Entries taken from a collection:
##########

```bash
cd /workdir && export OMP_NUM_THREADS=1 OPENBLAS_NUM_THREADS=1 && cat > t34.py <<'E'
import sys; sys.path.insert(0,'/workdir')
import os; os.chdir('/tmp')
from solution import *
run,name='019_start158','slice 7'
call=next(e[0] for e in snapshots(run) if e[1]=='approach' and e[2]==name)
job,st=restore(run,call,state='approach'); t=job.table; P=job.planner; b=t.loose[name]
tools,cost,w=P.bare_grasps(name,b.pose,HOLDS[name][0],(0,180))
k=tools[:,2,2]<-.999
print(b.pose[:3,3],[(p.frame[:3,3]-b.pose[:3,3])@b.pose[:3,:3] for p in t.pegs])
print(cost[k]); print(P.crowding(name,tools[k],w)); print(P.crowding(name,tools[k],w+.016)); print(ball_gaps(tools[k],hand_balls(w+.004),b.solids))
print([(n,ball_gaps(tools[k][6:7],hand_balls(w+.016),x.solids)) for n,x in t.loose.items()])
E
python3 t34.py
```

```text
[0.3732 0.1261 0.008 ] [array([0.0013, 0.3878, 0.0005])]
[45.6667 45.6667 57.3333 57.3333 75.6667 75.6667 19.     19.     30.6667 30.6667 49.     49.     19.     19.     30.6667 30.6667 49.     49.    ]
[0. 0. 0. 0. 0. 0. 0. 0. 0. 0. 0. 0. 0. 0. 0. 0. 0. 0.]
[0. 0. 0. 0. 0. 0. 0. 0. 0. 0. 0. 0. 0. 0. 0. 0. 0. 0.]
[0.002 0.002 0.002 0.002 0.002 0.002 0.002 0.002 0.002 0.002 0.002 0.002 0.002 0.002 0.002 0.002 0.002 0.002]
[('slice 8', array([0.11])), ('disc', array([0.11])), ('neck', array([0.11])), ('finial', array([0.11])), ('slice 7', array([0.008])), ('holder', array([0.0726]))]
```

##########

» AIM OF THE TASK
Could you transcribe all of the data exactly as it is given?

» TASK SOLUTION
```bash
cd /workdir && export OMP_NUM_THREADS=1 OPENBLAS_NUM_THREADS=1 && cat > t34.py <<'E'
import sys; sys.path.insert(0,'/workdir')
import os; os.chdir('/tmp')
from solution import *
run,name='019_start158','slice 7'
call=next(e[0] for e in snapshots(run) if e[1]=='approach' and e[2]==name)
job,st=restore(run,call,state='approach'); t=job.table; P=job.planner; b=t.loose[name]
tools,cost,w=P.bare_grasps(name,b.pose,HOLDS[name][0],(0,180))
k=tools[:,2,2]<-.999
print(b.pose[:3,3],[(p.frame[:3,3]-b.pose[:3,3])@b.pose[:3,:3] for p in t.pegs])
print(cost[k]); print(P.crowding(name,tools[k],w)); print(P.crowding(name,tools[k],w+.016)); print(ball_gaps(tools[k],hand_balls(w+.004),b.solids))
print([(n,ball_gaps(tools[k][6:7],hand_balls(w+.016),x.solids)) for n,x in t.loose.items()])
E
python3 t34.py
```

```text
[0.3732 0.1261 0.008 ] [array([0.0013, 0.3878, 0.0005])]
[45.6667 45.6667 57.3333 57.3333 75.6667 75.6667 19.     19.     30.6667 30.6667 49.     49.     19.     19.     30.6667 30.6667 49.     49.    ]
[0. 0. 0. 0. 0. 0. 0. 0. 0. 0. 0. 0. 0. 0. 0. 0. 0. 0.]
[0. 0. 0. 0. 0. 0. 0. 0. 0. 0. 0. 0. 0. 0. 0. 0. 0. 0.]
[0.002 0.002 0.002 0.002 0.002 0.002 0.002 0.002 0.002 0.002 0.002 0.002 0.002 0.002 0.002 0.002 0.002 0.002]
[('slice 8', array([0.11])), ('disc', array([0.11])), ('neck', array([0.11])), ('finial', array([0.11])), ('slice 7', array([0.008])), ('holder', array([0.0726]))]
```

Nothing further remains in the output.